Doer’s Profile
Philip G. Freelon, FAIA, LEED-AP
Summary: Philip G. Freelon, FAIA, LEED-AP, is the founder of The Freelon Group, which since 1990 has grown into a practice focusing on college/university, transportation/aviation, and museum/cultural center projects. Freelon’s firm has successfully delivered award-winning building design within a collaborative and innovative studio environment. The firm has completed major museum projects in Baltimore and San Francisco and has recently been selected by the Smithsonian Institution to lead the planning team for the new National Museum of African American History and Culture to be located on the National Mall in Washington, D.C. Freelon is the 2009 recipient of the AIA Thomas Jefferson Award for Public Architecture.
At the upcoming 2009 AIA Convention in San Francisco, Freelon is one of 10 emerging voices featured at the Saturday plenary session—Focus on Contemporary Architecture: Critical and New Opinions—where award-winning architects will present their work in a fast-paced presentation of dynamic images, animations, and film and video clips, followed by a moderated panel discussion. Multidisciplinary, multicultural, and wildly diverse in their practices, Freelon and the other emerging voices will offer a multitude of ways to tackle the issues facing architects today.
What is your design philosophy?
It is important to note that most of our work is in the public sector. It varies greatly by building type and by configuration. Quite simply, our aesthetic is determined by the challenge of a design problem. We don’t bring a preconceived set of forms or images to the work. We listen, we engage the client, and then we look for the appropriate solution that is also responsive to the particular vernacular, site, or context. Someone looking at our work will notice that the buildings are all different. And given what I just said, they are necessarily different because the clients and the sites are different.
What will be interesting about the plenary session at the AIA convention?
I would think the architects attending the convention would be interested in the broad range of practices that will be represented there. I am participating because it was an interesting topic to me. I think that one of the reasons you mix it up like this is because there will be some unexpected moments of education and enlightenment that no one can predict. It’s too soon to say what the takeaways will be when you don’t know exactly where the conversation will be going, the nature of the content of each of these many individuals, or their contribution to the panel. Part of the excitement of this is coming to see what will happen.
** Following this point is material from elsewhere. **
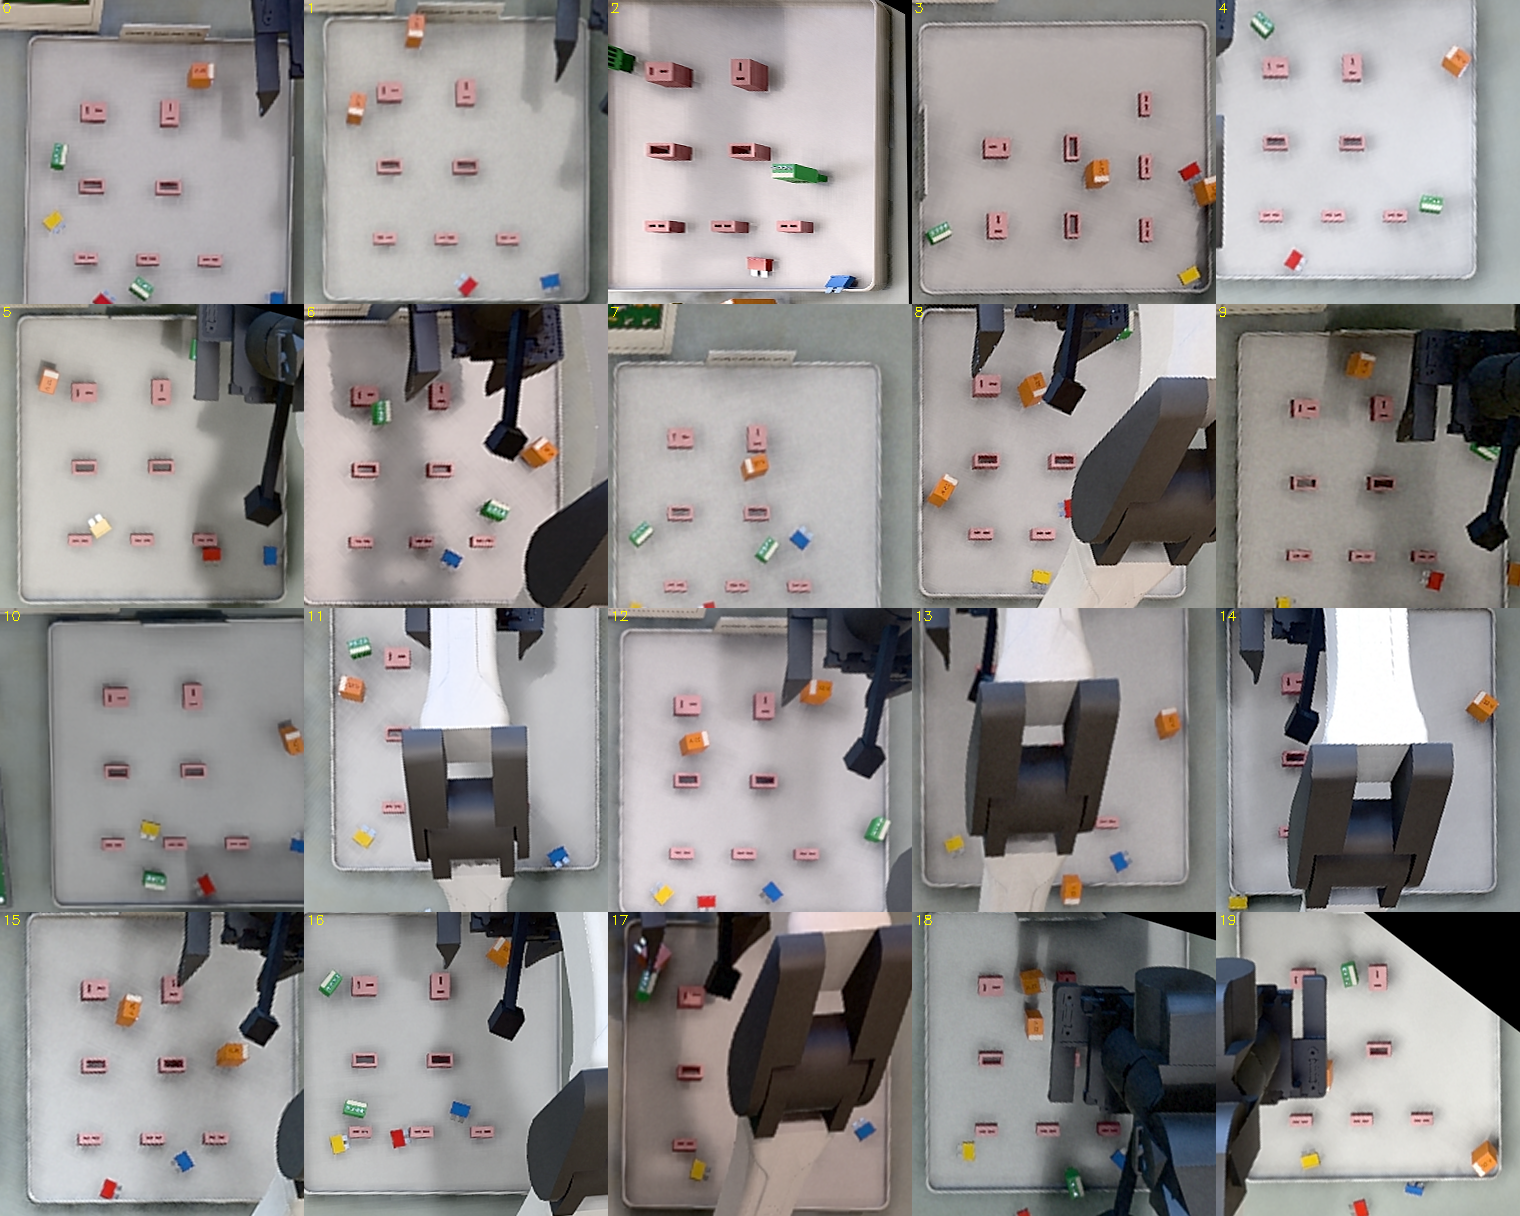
Where do you think the profession will be in 5 or 10 years?
In five or 10 years I would like to see the make-up of the profession more in line with the general population. I think the profession is lacking diversity, which is unfortunate not only for the people who are missing out on such a great career, but especially for the profession itself and our clients who may not be getting the full value of the kinds of experiences and talent that might be overlooked right now. I would hope that in a decade or less we would see a move toward greater diversity and all the advances that come with it. And I expect that we will get there.
What are one or two key things architects need to know to be successful?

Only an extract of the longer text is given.